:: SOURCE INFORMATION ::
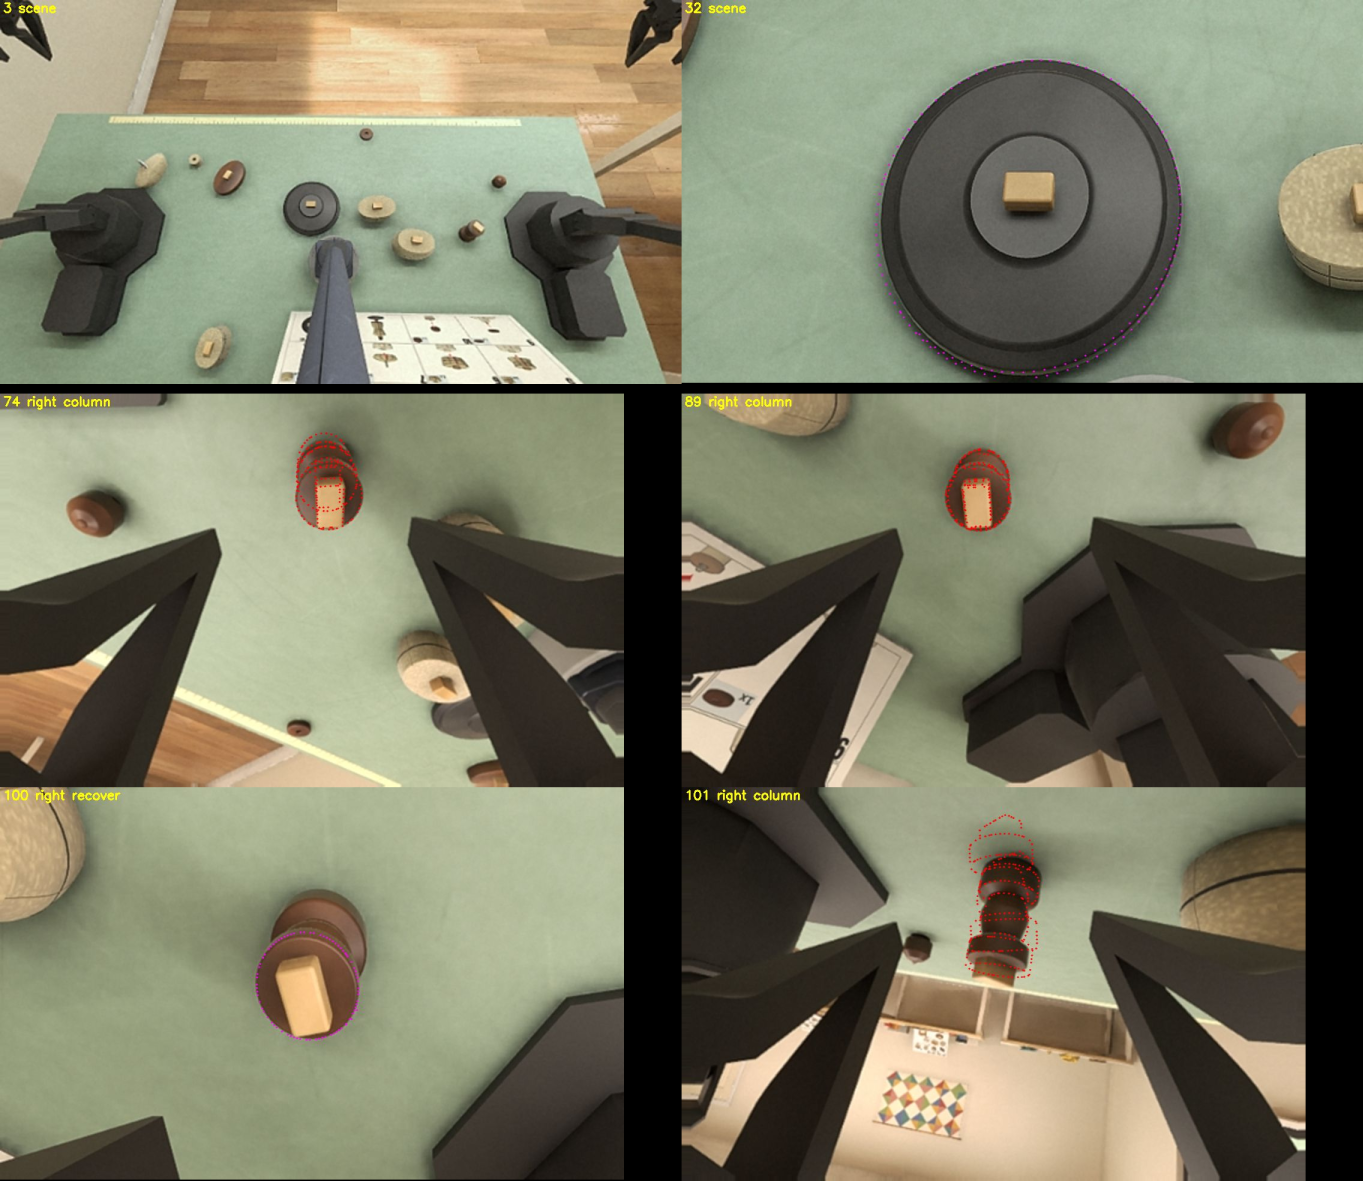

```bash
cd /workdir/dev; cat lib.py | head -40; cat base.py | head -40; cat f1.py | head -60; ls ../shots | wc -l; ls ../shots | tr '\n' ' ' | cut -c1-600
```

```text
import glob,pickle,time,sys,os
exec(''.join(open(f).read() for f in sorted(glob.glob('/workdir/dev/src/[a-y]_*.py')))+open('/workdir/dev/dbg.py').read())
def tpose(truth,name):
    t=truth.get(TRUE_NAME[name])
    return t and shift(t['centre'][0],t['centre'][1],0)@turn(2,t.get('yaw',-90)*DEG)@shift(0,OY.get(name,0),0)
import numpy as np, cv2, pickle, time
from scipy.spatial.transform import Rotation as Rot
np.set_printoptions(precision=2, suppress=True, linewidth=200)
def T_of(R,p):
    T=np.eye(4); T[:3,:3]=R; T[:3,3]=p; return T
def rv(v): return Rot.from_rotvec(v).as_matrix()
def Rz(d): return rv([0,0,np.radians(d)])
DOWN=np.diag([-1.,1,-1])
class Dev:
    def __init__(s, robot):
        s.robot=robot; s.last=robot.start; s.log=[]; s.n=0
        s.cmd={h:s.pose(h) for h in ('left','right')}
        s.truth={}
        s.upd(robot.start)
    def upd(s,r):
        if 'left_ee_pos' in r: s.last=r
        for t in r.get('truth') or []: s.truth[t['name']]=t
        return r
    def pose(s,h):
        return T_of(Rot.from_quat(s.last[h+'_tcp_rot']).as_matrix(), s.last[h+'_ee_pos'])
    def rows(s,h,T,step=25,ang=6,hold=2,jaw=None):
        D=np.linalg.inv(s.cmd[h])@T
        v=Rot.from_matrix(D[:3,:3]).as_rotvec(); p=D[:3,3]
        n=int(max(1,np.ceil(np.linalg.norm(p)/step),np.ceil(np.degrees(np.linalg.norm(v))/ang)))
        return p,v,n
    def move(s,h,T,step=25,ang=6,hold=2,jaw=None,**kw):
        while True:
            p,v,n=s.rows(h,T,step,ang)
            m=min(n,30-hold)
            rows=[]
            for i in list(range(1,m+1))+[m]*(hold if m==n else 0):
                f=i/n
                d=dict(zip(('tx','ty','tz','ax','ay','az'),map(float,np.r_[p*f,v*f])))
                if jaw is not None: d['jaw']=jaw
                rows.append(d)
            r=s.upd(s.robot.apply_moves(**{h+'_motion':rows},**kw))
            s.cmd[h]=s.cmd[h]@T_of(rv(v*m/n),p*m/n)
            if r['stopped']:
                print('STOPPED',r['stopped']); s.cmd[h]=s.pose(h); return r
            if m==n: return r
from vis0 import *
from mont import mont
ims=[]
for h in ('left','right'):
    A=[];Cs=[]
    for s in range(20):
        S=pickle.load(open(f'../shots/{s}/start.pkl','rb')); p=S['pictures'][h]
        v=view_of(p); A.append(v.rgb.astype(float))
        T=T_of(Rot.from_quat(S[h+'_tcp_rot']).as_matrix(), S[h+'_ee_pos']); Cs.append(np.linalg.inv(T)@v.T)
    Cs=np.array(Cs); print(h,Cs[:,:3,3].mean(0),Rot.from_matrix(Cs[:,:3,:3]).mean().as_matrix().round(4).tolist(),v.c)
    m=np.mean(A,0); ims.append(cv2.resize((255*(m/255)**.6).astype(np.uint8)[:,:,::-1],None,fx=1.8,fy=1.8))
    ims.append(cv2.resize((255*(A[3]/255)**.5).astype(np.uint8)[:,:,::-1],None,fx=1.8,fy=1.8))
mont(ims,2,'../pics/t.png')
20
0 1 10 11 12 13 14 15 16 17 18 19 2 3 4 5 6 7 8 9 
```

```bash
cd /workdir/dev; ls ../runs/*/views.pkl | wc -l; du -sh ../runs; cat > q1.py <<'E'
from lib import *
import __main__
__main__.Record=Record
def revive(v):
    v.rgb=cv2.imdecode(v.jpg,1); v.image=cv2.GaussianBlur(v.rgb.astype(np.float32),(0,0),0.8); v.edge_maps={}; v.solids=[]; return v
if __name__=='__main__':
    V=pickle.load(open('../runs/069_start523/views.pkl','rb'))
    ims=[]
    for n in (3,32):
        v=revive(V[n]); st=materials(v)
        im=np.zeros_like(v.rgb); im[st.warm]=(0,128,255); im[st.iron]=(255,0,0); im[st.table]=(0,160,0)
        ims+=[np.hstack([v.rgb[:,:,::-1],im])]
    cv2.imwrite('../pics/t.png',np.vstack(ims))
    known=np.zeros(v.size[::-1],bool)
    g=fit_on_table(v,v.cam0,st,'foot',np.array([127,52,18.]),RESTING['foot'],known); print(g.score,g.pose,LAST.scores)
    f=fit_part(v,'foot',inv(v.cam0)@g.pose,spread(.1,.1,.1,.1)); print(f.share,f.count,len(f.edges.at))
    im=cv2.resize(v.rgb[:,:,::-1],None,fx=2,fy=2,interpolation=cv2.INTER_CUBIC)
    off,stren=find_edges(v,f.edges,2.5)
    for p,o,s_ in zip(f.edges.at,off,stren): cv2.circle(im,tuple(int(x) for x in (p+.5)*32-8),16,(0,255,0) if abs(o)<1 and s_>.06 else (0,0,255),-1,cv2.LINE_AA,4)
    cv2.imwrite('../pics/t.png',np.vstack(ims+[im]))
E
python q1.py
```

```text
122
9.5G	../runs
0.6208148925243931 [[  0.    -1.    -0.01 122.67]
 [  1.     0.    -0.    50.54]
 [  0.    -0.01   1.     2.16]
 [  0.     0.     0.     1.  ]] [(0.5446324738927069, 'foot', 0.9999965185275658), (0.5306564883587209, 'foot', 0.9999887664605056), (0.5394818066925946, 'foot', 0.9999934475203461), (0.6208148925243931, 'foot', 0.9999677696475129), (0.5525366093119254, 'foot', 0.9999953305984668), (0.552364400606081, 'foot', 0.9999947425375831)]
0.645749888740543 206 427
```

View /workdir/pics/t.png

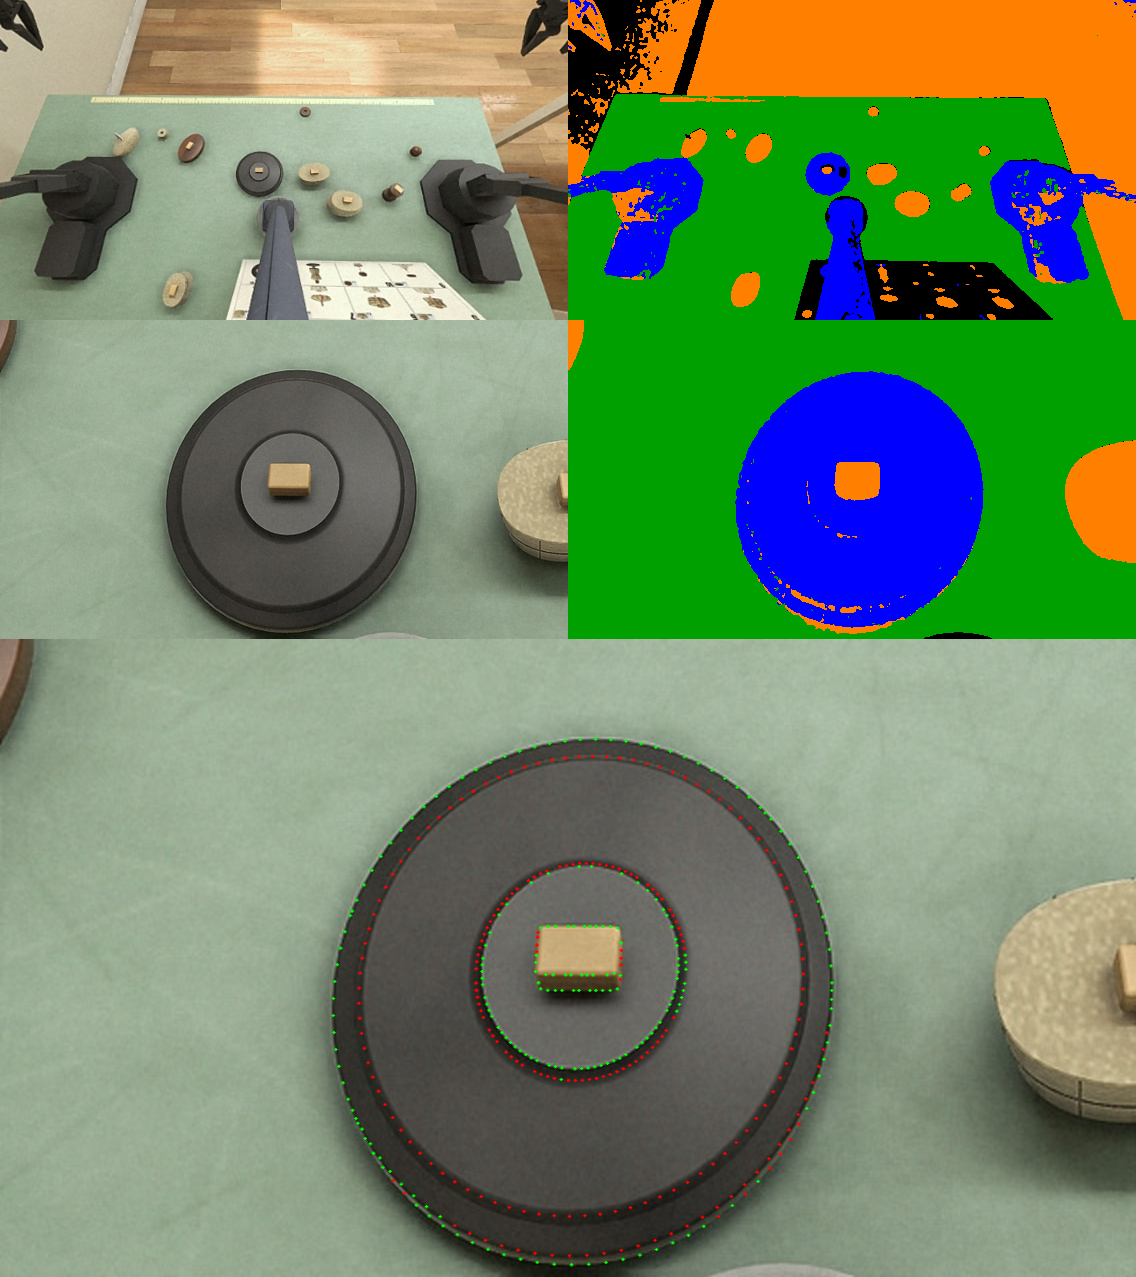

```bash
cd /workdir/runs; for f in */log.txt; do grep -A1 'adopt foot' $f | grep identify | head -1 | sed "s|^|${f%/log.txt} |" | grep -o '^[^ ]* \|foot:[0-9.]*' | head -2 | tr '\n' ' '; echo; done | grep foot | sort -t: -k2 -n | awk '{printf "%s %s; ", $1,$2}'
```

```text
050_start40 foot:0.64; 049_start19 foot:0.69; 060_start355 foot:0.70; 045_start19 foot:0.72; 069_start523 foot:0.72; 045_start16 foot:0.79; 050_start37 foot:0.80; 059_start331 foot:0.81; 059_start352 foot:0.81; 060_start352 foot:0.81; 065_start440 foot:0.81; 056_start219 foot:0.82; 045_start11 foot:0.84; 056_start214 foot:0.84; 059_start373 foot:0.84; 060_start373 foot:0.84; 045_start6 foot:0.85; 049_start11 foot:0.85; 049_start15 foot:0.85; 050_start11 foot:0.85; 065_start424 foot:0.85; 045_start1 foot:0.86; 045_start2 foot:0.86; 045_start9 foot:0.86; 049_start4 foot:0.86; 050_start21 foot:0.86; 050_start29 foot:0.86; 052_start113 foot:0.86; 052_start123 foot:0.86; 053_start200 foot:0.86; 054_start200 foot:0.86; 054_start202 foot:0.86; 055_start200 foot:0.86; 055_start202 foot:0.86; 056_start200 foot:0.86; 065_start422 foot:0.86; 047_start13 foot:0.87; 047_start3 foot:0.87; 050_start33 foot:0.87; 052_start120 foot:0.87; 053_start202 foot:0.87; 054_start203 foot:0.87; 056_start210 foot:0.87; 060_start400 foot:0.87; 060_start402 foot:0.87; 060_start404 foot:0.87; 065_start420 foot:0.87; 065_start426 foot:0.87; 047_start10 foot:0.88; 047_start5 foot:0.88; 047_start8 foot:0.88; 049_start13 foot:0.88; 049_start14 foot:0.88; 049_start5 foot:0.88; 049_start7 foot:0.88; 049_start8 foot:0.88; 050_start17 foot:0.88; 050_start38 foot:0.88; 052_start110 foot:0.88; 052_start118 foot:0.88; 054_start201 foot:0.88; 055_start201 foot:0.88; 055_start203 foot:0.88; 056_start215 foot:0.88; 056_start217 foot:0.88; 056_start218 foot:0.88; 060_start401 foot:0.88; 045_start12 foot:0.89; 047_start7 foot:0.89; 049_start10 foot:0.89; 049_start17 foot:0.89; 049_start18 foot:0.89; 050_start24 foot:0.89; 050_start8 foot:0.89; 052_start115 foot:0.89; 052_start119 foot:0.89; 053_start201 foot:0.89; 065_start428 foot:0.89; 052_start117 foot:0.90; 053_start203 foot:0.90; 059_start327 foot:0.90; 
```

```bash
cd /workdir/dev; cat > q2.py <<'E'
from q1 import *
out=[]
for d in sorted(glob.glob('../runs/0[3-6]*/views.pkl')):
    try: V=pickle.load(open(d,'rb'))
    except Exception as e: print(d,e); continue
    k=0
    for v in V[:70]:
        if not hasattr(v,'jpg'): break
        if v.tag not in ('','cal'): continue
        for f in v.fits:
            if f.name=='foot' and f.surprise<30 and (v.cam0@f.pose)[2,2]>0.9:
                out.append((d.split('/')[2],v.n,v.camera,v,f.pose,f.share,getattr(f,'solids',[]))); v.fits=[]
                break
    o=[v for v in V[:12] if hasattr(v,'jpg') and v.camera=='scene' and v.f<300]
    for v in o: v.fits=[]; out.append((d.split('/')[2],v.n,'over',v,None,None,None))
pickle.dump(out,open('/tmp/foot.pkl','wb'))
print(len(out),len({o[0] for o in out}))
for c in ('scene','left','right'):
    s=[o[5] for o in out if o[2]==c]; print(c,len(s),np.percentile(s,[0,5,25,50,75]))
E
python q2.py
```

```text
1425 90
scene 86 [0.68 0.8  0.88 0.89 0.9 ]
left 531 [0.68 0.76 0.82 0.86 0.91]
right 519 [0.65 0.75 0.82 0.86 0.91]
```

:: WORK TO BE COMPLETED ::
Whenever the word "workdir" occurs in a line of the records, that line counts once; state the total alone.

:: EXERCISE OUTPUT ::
6